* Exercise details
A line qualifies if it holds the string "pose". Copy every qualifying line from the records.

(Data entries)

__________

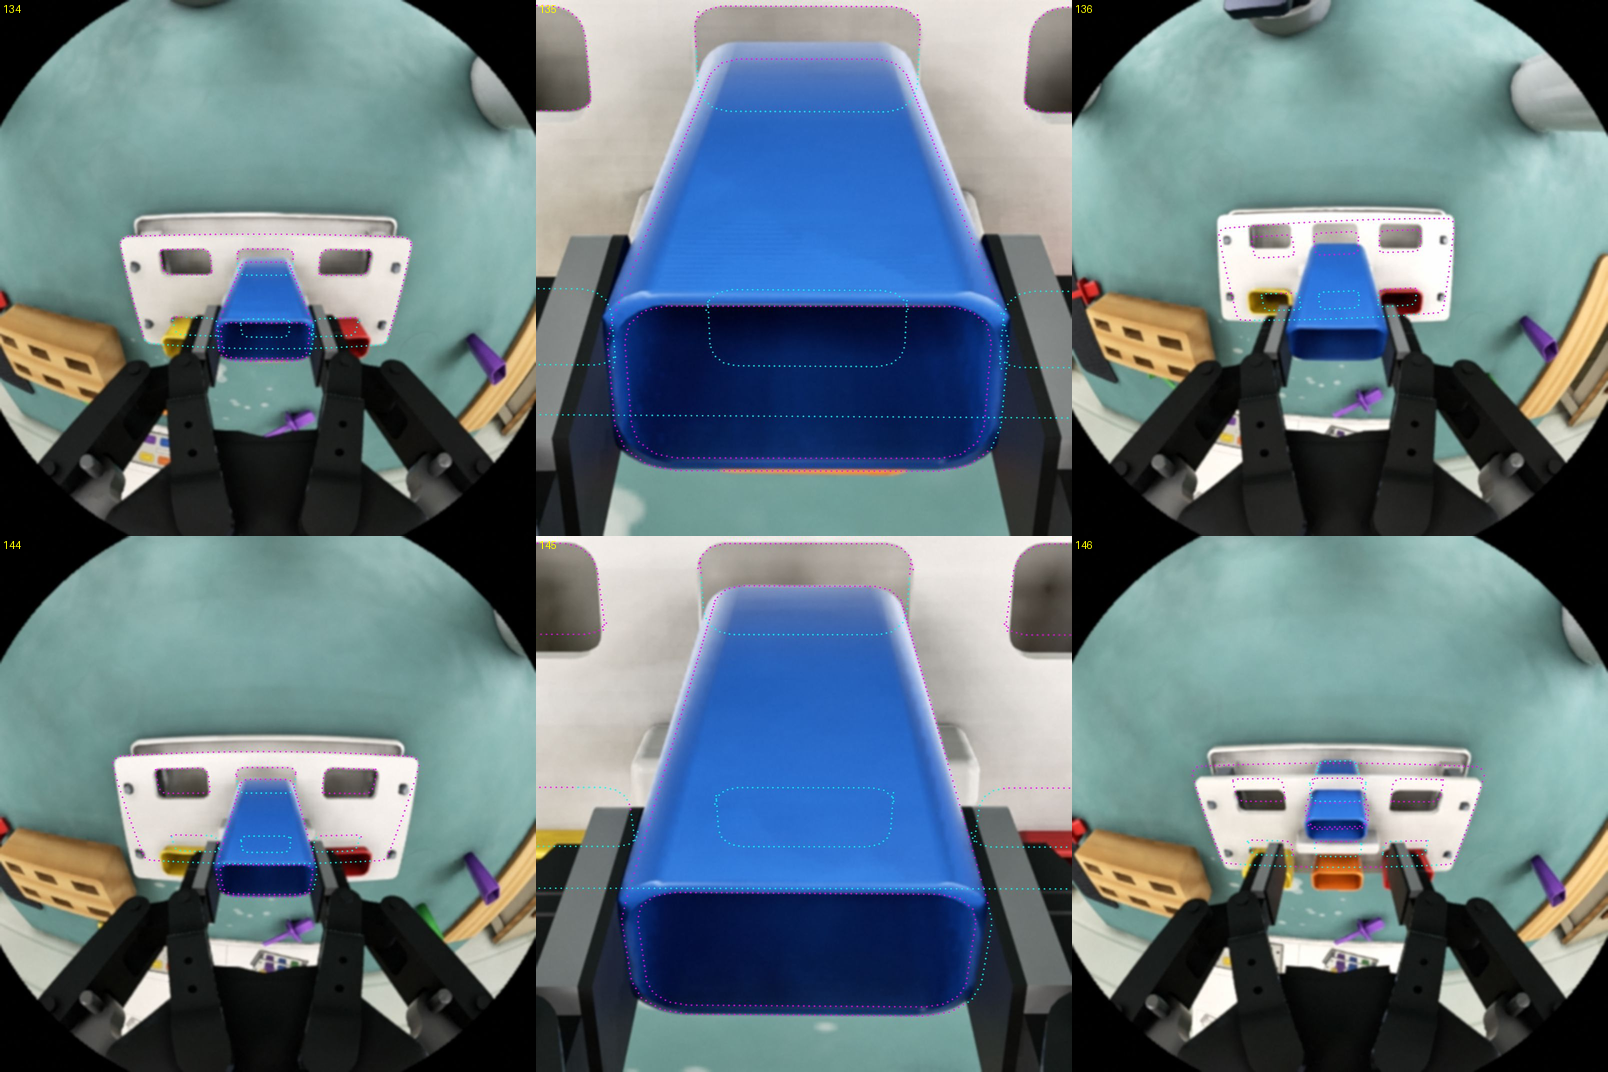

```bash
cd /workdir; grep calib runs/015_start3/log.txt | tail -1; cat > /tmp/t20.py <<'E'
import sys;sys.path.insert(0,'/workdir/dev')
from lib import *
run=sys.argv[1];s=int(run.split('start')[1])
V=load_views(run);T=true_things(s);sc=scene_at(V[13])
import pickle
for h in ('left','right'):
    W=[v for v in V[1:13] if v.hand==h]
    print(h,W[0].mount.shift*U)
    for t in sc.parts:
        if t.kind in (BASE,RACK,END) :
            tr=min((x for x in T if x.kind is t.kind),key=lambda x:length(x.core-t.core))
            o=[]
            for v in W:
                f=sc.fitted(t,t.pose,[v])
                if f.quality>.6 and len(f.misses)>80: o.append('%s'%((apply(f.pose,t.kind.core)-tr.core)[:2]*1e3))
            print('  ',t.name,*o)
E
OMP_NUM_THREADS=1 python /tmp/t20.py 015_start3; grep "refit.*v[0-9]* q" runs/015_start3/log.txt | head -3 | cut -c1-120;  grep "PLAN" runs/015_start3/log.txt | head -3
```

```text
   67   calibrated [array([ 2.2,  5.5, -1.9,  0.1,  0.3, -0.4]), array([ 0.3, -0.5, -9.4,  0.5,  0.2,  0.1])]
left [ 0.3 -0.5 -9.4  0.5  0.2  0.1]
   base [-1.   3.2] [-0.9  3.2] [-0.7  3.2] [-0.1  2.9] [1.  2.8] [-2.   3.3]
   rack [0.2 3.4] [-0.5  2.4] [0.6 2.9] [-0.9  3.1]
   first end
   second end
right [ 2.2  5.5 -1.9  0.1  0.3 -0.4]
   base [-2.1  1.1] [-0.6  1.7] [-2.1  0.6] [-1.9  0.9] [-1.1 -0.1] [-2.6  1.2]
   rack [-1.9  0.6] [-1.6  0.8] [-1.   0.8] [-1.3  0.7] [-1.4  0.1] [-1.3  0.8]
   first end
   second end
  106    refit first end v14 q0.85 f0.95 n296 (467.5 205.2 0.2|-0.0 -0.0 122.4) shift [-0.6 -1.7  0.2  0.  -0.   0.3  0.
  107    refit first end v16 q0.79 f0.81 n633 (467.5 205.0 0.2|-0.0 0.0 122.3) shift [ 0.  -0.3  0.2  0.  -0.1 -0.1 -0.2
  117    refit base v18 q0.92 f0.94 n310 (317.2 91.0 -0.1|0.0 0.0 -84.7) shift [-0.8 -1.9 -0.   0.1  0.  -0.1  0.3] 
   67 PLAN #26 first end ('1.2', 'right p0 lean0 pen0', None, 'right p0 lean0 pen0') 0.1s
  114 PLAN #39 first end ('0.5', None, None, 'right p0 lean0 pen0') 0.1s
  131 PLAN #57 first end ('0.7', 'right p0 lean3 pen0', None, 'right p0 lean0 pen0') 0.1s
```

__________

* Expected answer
                f=sc.fitted(t,t.pose,[v])
                if f.quality>.6 and len(f.misses)>80: o.append('%s'%((apply(f.pose,t.kind.core)-tr.core)[:2]*1e3))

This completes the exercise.